El director general de Biodiversidad, Manuel Calvo/
El director general de Biodiversidad, Manuel Calvo

En enero de 2018 la Dirección General decidió romper el convenio suscrito con el Fondo, argumentando entre otras cuestiones que Fapas «nunca» había solicitado autorizaciones para llevar a cabo trabajos como la utilización de cámaras fotográficas o acceder a las áreas reguladas en los espacios naturales

EUROPA PRESS

La Fiscalía del Principado de Asturias ha abierto diligencias contra el director general de Biodiversidad del Gobierno asturiano, Manuel Calvo, por un presunto delito de falsedad documental denunciado por el Fondo para la Protección de los Animales Salvajes (Fapas). La Fiscalía dispone de seis meses a partir de la apertura de las diligencias --el 21 de enero-- para determinar si hay o no indicio de delito.

Según ha informado Fapas en su página web, en enero de 2018 la Dirección General decidió romper el convenio suscrito con el Fondo, argumentando entre otras cuestiones que Fapas «nunca» había solicitado autorizaciones para llevar a cabo trabajos como la utilización de cámaras fotográficas o acceder a las áreas reguladas en los espacios naturales.

Fapas entiende que este argumento «es una presunta falsedad documental», ya que la asociación «posee y conserva» todas las autorizaciones específicas mediante solicitud por escrito para desarrollar estas actividades en los años anteriores a la firma del convenio, «tras el cual y durante 14 años, se ha continuado trabajando bajo su amparo en estrecha colaboración con el Gobierno del Principado de Asturias», han explicado.

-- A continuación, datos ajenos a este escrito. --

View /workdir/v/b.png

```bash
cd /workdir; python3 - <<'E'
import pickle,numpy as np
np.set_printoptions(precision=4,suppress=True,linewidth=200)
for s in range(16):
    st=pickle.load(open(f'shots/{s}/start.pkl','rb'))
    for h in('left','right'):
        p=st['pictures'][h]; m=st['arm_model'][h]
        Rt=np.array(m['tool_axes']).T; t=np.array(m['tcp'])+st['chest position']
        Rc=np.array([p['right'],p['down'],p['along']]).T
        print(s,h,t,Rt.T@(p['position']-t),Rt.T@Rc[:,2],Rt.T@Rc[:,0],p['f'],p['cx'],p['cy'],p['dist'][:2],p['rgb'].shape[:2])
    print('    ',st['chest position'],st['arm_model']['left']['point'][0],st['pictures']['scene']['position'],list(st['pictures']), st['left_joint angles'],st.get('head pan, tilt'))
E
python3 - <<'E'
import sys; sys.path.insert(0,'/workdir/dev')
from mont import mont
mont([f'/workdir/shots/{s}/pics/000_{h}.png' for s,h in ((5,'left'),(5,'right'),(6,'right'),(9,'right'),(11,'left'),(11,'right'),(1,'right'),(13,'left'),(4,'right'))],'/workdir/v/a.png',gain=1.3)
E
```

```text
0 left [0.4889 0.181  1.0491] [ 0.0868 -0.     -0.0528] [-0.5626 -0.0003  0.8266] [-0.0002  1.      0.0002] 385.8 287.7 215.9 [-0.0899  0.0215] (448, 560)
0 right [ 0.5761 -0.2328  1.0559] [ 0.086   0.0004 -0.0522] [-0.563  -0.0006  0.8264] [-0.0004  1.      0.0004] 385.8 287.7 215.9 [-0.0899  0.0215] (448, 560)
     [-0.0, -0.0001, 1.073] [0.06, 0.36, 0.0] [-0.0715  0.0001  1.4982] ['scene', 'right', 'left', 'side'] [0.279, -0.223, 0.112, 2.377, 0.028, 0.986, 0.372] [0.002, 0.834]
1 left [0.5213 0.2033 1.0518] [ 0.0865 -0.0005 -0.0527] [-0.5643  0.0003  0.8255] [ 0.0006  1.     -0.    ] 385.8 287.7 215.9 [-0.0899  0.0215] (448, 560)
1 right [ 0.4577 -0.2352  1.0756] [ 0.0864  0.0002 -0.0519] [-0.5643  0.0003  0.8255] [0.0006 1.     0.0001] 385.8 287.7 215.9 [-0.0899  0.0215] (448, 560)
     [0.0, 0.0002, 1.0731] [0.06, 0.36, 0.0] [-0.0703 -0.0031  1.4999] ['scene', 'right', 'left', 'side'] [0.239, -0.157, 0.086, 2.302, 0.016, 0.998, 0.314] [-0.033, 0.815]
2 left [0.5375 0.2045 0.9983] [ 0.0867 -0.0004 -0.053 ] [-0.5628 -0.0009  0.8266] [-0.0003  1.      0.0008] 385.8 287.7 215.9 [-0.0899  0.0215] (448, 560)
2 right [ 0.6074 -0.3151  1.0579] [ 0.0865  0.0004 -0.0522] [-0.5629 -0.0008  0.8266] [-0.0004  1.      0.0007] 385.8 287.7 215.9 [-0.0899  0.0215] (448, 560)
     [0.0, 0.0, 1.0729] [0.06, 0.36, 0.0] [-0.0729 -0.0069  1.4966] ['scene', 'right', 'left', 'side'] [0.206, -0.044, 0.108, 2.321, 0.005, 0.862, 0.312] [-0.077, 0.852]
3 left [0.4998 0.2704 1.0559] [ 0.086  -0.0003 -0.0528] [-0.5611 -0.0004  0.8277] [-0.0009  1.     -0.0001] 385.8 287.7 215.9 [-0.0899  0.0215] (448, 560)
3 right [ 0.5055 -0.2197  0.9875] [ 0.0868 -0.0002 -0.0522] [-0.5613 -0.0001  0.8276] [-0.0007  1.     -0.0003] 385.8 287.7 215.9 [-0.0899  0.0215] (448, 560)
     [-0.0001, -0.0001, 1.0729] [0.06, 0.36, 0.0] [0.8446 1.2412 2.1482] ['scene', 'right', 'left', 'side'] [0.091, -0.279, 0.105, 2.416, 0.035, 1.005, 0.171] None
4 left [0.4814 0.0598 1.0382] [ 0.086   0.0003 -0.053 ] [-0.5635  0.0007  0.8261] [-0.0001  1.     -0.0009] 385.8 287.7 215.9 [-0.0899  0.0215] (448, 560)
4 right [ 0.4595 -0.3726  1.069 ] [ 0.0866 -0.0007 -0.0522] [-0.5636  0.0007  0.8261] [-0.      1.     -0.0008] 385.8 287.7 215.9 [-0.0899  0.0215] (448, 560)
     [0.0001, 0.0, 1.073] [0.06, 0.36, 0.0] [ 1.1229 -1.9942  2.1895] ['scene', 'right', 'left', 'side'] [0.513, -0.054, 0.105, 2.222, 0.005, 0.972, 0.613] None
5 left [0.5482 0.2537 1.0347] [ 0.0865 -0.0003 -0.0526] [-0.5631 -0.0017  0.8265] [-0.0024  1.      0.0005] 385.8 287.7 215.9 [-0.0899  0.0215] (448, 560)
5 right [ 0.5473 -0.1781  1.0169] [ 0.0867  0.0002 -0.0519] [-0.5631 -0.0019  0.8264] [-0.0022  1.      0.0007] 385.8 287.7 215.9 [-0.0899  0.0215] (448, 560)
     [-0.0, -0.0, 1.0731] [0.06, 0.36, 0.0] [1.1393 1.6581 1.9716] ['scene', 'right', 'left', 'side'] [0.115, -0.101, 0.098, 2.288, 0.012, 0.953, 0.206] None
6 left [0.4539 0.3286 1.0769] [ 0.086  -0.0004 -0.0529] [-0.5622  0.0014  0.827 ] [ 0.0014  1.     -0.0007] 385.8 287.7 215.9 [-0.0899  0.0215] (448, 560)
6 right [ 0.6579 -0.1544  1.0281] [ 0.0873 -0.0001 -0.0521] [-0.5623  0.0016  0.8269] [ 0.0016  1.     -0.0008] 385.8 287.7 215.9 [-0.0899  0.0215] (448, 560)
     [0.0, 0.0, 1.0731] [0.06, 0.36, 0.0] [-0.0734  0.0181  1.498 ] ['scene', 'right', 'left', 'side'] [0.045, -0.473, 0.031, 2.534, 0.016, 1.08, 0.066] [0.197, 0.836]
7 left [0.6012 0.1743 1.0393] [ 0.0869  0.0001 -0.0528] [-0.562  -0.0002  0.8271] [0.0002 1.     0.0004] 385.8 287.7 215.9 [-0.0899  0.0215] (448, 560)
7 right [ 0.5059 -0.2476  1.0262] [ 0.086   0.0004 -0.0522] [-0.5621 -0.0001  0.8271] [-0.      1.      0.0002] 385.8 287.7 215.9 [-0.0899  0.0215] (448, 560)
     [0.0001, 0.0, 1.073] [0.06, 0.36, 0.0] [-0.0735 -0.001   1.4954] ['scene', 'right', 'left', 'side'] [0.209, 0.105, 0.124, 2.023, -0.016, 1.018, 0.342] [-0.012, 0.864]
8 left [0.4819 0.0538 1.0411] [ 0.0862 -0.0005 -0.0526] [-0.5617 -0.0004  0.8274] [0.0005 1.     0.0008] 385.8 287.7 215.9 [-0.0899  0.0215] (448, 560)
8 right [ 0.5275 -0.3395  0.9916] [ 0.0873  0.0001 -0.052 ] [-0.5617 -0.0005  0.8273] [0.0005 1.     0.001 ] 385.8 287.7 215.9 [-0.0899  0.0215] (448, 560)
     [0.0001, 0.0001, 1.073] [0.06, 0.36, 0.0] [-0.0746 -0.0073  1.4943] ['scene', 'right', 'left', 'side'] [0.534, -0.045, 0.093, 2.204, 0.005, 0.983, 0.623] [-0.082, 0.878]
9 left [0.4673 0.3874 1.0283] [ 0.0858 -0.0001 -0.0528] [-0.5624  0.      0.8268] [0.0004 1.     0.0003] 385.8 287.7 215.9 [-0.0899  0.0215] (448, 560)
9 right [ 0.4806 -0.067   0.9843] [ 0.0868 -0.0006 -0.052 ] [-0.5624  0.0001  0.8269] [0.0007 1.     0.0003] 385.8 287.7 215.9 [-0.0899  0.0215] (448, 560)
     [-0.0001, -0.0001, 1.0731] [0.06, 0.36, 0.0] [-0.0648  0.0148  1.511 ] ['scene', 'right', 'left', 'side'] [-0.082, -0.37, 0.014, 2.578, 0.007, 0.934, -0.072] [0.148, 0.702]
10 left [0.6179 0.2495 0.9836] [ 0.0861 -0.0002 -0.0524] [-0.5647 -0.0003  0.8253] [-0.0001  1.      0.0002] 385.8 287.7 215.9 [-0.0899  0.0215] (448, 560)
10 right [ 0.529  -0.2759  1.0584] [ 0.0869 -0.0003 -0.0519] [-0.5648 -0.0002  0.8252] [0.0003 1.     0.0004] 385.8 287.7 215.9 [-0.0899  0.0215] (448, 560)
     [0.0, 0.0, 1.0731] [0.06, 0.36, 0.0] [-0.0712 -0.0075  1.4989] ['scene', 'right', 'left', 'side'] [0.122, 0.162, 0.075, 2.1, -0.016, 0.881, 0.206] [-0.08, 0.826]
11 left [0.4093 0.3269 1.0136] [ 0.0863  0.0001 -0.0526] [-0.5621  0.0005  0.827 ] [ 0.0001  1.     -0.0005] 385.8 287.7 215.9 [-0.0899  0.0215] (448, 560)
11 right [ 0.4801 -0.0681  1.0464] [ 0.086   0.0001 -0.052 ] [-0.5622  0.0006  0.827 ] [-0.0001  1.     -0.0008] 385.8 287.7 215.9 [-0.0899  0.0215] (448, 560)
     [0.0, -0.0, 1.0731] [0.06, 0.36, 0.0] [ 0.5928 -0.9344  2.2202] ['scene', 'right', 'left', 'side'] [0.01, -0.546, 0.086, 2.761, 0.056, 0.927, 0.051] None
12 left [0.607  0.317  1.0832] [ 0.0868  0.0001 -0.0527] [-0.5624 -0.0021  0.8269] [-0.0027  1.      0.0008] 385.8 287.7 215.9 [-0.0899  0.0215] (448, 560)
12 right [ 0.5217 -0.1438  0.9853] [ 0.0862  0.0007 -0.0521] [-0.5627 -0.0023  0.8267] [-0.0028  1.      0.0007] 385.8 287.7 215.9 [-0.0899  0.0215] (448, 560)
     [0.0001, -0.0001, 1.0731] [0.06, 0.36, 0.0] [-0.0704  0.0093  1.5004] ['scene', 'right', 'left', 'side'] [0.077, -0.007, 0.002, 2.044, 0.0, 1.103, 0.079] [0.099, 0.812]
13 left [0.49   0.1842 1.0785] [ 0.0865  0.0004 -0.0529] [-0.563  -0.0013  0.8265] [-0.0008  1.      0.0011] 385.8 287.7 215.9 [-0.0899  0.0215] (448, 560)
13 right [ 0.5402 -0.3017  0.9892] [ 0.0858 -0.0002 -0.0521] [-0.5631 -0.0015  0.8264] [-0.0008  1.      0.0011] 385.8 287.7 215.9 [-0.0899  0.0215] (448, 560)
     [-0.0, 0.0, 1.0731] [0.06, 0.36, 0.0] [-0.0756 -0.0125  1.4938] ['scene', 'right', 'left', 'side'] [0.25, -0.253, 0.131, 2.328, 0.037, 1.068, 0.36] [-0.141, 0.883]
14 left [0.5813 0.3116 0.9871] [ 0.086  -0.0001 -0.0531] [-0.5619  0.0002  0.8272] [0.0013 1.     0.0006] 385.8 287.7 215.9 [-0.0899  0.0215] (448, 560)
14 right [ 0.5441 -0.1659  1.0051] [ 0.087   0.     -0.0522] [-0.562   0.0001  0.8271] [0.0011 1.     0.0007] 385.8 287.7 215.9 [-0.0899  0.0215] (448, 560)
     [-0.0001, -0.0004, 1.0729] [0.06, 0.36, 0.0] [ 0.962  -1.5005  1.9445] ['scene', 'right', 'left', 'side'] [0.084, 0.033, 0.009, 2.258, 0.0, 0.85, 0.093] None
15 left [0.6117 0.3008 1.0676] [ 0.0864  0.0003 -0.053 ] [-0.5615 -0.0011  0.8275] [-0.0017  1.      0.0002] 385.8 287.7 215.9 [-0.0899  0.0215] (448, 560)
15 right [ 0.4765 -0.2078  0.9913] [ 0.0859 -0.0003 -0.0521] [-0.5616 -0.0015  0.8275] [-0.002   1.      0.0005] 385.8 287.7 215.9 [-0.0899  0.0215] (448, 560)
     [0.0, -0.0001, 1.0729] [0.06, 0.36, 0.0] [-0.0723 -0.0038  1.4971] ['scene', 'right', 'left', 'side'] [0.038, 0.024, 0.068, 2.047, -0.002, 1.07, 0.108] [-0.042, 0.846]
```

Este argumento de supuesta ilegalidad de las actuaciones del Fapas, prosigue su presidente Roberto Hartasánchez, ha sido el motivo aducido para que el actual Consejero de Infraestructuras, Ordenación del Territorio y Medio Ambiente del Gobierno de Asturias, Fernando Lastra Valdés, llevase a Consejo de Gobierno la propuesta de disolución del convenio en marzo del pasado año.

El Gobierno decidió así anular el Convenio de colaboración que desde hace 14 años permitía trabajar al Fapas «con total libertad y cooperación con la Administración Regional». A juicio de Fapas, esta decisión responde a «una política totalitaria aplicada en la actualidad en materia de Medio Ambiente por el Gobierno de Asturias».

A su juicio, la ruptura del convenio responde a la «incapacidad de llevar a cabo un control al Fapas, sobre la información que obtiene y cómo la maneja». «El trabajo de Fapas, que durante más de treinta años ha estado vinculado estrechamente a la colaboración con la Administración Regional asturiana en beneficio de la naturaleza, se ha roto por la aplicación por parte del actual Gobierno de Asturias de una política populista donde la fauna salvaje, especialmente el lobo, se está utilizando como herramienta de lucha con otras formaciones políticas para acceder al voto rural», han criticado.

Precisamente Fapas considera que el asunto del lobo «ha sido el detonante» para anular el convenio. El trabajo de Fapas, han afirmado, cuestionaba el objetivo de eliminar lobos «argumentando datos carentes de fundamento técnico o científico con un mero objetivo político cara a las próximas elecciones en mayo».